Düsseldorf Bienen: Dürfen Honiggläser nur gespült ins Altglas?
Plötzlich pappt der ganz offenbar selbstgebastelte Warnaufkleber da: „Bitte werfen Sie keine ungespülten Honiggläser in den Glascontainer!“ steht in Großbuchstaben zwischen zwei flirrenden Biene Maja-Figuren. Denn in Honigresten könne die „bösartige amerikanische Faulbrut“ stecken. Außer dem unbestimmten „Ihre heimischen Imker“ trägt die Warnung keinen Absender. Wenig später stellt das in einem Düsseldorfer Rechtsanwaltsbüro residierende „Rheinische Stifterforum“ einen ähnlichen Warnzettel zur Verfügung: „Bitte ausdrucken und in Schutzfolie an ihren Altglas-Container …heften“ Eine Düsseldorfer Tageszeitung meldet den neuen Bienen-Hype. Alles summt – niemand erklärt was.
Die „Amerikanische Faulbrut“ ist eine meldepflichtige Tierseuche, auch „Bienenpest“ genannt. Für Menschen ist sie harmlos, für Bienenvölker tödlich. Gäbe es die Seuche in Düsseldorf – müsste sie dem städtischen Veterinäramt angezeigt werden. Dort erklärt man auf Nachfrage von report-D: „Derzeit gibt es keine Fälle in Düsseldorf“. „Im Augenblick fliegen auch gar keine Bienen, denn unter zehn Grad bleiben die Tiere in ihrem Bienenstock“, ergänzt Gino Collica, erster Vorsitzender des Düsseldorfer Bienenzuchtvereins.
Düsseldorf gibt es 1100 Bienenvölker, in NRW 77.000 und in ganz Deutschland 750.000.

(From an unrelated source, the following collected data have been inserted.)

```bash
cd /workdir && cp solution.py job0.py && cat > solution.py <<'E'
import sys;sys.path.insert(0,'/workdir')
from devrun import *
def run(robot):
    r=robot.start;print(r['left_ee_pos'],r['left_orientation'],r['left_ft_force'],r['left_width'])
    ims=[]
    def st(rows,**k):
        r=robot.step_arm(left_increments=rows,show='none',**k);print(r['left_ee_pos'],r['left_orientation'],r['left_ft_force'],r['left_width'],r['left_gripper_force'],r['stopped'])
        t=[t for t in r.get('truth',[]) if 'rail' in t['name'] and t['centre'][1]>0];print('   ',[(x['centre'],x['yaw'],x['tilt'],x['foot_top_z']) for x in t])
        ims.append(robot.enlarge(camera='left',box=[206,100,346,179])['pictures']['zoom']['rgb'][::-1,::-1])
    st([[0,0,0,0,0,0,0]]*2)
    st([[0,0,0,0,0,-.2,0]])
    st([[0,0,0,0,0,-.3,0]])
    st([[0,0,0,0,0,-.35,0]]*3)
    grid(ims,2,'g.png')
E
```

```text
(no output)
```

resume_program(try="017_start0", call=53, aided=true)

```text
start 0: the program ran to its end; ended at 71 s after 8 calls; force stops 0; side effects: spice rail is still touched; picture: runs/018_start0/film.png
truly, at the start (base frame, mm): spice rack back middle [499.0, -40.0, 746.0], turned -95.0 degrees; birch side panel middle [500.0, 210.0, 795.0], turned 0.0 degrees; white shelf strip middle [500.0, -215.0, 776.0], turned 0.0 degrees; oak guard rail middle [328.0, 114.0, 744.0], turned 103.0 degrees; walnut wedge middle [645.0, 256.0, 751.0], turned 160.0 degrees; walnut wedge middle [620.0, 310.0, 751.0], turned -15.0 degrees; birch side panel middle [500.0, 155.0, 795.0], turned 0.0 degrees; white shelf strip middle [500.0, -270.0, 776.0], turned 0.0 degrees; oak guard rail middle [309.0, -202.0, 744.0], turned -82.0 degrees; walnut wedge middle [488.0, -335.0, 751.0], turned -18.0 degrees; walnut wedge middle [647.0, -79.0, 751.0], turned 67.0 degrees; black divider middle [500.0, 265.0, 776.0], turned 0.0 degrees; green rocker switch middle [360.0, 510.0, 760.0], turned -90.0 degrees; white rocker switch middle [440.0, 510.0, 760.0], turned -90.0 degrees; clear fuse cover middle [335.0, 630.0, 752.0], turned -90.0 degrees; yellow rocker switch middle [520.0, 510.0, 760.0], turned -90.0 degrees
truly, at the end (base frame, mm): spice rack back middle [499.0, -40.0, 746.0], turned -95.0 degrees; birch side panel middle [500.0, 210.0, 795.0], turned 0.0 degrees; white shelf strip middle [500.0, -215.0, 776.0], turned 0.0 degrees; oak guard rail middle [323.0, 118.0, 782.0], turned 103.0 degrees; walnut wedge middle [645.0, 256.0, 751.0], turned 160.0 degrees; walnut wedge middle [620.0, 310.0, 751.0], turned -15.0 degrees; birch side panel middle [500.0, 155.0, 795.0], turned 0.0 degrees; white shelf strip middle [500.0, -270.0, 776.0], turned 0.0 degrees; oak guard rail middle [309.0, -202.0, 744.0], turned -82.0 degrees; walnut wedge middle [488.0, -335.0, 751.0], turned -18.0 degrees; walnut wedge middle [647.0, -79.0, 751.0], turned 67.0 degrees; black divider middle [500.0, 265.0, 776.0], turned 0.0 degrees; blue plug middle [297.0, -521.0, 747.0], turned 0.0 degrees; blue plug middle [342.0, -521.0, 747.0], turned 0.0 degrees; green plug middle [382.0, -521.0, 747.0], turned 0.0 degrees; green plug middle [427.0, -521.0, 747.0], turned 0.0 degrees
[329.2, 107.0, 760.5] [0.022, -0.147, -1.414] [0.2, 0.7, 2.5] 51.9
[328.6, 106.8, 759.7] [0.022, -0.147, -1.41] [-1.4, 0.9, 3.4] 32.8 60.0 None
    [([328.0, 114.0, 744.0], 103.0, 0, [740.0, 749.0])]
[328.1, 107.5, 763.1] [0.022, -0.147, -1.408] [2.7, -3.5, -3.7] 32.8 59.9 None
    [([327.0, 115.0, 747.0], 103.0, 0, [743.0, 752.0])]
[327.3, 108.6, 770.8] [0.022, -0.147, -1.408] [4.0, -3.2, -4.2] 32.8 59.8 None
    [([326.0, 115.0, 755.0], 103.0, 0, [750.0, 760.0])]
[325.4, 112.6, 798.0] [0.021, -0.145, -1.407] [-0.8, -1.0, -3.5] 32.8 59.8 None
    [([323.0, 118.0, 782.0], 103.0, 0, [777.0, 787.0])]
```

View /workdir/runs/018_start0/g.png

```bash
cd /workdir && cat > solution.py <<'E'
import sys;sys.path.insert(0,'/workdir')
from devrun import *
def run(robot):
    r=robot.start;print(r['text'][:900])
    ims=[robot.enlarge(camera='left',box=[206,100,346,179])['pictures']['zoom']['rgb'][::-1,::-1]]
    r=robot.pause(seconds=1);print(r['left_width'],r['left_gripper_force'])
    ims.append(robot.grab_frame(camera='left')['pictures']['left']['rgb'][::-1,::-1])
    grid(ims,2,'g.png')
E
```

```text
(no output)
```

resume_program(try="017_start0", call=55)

Also eine Warnung auf Vorrat, gewissermaßen. Wir recherchieren weiter. Die „Amerikanische“ Faulbrut gibt es überall; sie wurde nur so genannt, weil sie zuerst in Amerika entdeckt wurde. Bei Leichlingen, bei Solingen, bei Witzhelden gab es bereits amtstierärztlich angeordnete Sperrgebiete – für Imker. Sobald die Bienenpest grassiert, darf kein Bienenvolk raus und keins rein – in solch einen Sperrbezirk. Der gilt für mindestens 30 Tage und erfasst einen Umkreis von drei Kilometern.
Wir schrumpfen uns auf mikroskopische Größe und stehen vor der „Amerikanischen Faulbrut“, die nicht aus Amerika kommt. Wir stehen vor Sporen. Davon muss eine Biene bei der Honigsuche jede Menge aufnehmen, damit es zum Ausbruch der Seuche kommt. Gesunde Bienenstöcke haben die Fähigkeit zur Selbstreinigung.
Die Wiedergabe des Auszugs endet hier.